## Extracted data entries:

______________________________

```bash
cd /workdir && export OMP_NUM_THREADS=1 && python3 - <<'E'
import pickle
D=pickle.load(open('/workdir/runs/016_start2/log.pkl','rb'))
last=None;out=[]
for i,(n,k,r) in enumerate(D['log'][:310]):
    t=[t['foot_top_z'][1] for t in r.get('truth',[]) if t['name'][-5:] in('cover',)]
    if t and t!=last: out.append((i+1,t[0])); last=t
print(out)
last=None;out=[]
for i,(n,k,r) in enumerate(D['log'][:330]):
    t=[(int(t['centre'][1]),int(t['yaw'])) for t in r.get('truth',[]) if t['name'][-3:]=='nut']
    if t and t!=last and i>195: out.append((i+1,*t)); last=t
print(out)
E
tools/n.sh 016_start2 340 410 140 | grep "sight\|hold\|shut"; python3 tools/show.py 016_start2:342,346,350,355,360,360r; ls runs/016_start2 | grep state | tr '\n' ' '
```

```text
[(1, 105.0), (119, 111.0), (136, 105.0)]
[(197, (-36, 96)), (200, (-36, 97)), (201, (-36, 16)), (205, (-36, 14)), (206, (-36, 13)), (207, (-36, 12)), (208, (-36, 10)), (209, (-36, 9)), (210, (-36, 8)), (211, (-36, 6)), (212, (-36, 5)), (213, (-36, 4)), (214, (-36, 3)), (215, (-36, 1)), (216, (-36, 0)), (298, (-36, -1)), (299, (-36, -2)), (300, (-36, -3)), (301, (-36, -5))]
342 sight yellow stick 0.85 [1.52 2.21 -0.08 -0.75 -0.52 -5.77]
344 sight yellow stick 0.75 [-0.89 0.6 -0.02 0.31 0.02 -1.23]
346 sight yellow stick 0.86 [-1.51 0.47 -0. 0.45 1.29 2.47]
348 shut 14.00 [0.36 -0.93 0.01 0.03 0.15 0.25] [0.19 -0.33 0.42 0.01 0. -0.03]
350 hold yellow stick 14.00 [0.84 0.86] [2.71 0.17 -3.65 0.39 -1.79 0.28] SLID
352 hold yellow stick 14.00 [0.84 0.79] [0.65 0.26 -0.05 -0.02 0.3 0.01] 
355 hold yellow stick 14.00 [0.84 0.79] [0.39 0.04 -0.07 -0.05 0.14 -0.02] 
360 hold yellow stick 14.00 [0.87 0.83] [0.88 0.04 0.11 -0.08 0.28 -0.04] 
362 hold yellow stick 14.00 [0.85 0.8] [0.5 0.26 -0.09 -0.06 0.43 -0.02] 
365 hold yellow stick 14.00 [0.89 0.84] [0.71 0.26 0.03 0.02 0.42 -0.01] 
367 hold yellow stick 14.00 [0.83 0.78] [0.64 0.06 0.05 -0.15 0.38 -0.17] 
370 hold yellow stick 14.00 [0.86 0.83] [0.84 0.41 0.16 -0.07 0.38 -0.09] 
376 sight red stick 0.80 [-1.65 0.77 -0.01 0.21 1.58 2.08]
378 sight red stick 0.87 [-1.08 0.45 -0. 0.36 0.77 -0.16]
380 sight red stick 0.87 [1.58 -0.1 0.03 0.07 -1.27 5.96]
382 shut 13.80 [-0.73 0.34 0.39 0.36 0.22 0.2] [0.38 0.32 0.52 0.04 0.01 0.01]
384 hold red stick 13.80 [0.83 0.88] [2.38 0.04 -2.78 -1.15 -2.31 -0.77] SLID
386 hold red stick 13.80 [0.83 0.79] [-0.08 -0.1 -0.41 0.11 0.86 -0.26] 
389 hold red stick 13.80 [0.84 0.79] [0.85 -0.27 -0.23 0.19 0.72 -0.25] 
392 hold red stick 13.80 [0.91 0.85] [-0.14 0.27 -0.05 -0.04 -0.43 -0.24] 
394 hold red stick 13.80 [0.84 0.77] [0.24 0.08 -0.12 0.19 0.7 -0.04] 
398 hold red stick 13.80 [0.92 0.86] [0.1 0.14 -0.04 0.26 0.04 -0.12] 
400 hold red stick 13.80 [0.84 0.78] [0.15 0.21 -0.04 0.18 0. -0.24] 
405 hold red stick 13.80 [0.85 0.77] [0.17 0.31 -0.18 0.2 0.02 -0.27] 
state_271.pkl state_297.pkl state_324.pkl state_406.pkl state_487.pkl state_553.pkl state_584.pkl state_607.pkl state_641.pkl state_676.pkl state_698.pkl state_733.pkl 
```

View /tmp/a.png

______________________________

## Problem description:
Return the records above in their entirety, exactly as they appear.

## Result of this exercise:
```bash
cd /workdir && export OMP_NUM_THREADS=1 && python3 - <<'E'
import pickle
D=pickle.load(open('/workdir/runs/016_start2/log.pkl','rb'))
last=None;out=[]
for i,(n,k,r) in enumerate(D['log'][:310]):
    t=[t['foot_top_z'][1] for t in r.get('truth',[]) if t['name'][-5:] in('cover',)]
    if t and t!=last: out.append((i+1,t[0])); last=t
print(out)
last=None;out=[]
for i,(n,k,r) in enumerate(D['log'][:330]):
    t=[(int(t['centre'][1]),int(t['yaw'])) for t in r.get('truth',[]) if t['name'][-3:]=='nut']
    if t and t!=last and i>195: out.append((i+1,*t)); last=t
print(out)
E
tools/n.sh 016_start2 340 410 140 | grep "sight\|hold\|shut"; python3 tools/show.py 016_start2:342,346,350,355,360,360r; ls runs/016_start2 | grep state | tr '\n' ' '
```

```text
[(1, 105.0), (119, 111.0), (136, 105.0)]
[(197, (-36, 96)), (200, (-36, 97)), (201, (-36, 16)), (205, (-36, 14)), (206, (-36, 13)), (207, (-36, 12)), (208, (-36, 10)), (209, (-36, 9)), (210, (-36, 8)), (211, (-36, 6)), (212, (-36, 5)), (213, (-36, 4)), (214, (-36, 3)), (215, (-36, 1)), (216, (-36, 0)), (298, (-36, -1)), (299, (-36, -2)), (300, (-36, -3)), (301, (-36, -5))]
342 sight yellow stick 0.85 [1.52 2.21 -0.08 -0.75 -0.52 -5.77]
344 sight yellow stick 0.75 [-0.89 0.6 -0.02 0.31 0.02 -1.23]
346 sight yellow stick 0.86 [-1.51 0.47 -0. 0.45 1.29 2.47]
348 shut 14.00 [0.36 -0.93 0.01 0.03 0.15 0.25] [0.19 -0.33 0.42 0.01 0. -0.03]
350 hold yellow stick 14.00 [0.84 0.86] [2.71 0.17 -3.65 0.39 -1.79 0.28] SLID
352 hold yellow stick 14.00 [0.84 0.79] [0.65 0.26 -0.05 -0.02 0.3 0.01] 
355 hold yellow stick 14.00 [0.84 0.79] [0.39 0.04 -0.07 -0.05 0.14 -0.02] 
360 hold yellow stick 14.00 [0.87 0.83] [0.88 0.04 0.11 -0.08 0.28 -0.04] 
362 hold yellow stick 14.00 [0.85 0.8] [0.5 0.26 -0.09 -0.06 0.43 -0.02] 
365 hold yellow stick 14.00 [0.89 0.84] [0.71 0.26 0.03 0.02 0.42 -0.01] 
367 hold yellow stick 14.00 [0.83 0.78] [0.64 0.06 0.05 -0.15 0.38 -0.17] 
370 hold yellow stick 14.00 [0.86 0.83] [0.84 0.41 0.16 -0.07 0.38 -0.09] 
376 sight red stick 0.80 [-1.65 0.77 -0.01 0.21 1.58 2.08]
378 sight red stick 0.87 [-1.08 0.45 -0. 0.36 0.77 -0.16]
380 sight red stick 0.87 [1.58 -0.1 0.03 0.07 -1.27 5.96]
382 shut 13.80 [-0.73 0.34 0.39 0.36 0.22 0.2] [0.38 0.32 0.52 0.04 0.01 0.01]
384 hold red stick 13.80 [0.83 0.88] [2.38 0.04 -2.78 -1.15 -2.31 -0.77] SLID
386 hold red stick 13.80 [0.83 0.79] [-0.08 -0.1 -0.41 0.11 0.86 -0.26] 
389 hold red stick 13.80 [0.84 0.79] [0.85 -0.27 -0.23 0.19 0.72 -0.25] 
392 hold red stick 13.80 [0.91 0.85] [-0.14 0.27 -0.05 -0.04 -0.43 -0.24] 
394 hold red stick 13.80 [0.84 0.77] [0.24 0.08 -0.12 0.19 0.7 -0.04] 
398 hold red stick 13.80 [0.92 0.86] [0.1 0.14 -0.04 0.26 0.04 -0.12] 
400 hold red stick 13.80 [0.84 0.78] [0.15 0.21 -0.04 0.18 0. -0.24] 
405 hold red stick 13.80 [0.85 0.77] [0.17 0.31 -0.18 0.2 0.02 -0.27] 
state_271.pkl state_297.pkl state_324.pkl state_406.pkl state_487.pkl state_553.pkl state_584.pkl state_607.pkl state_641.pkl state_676.pkl state_698.pkl state_733.pkl 
```

View /tmp/a.png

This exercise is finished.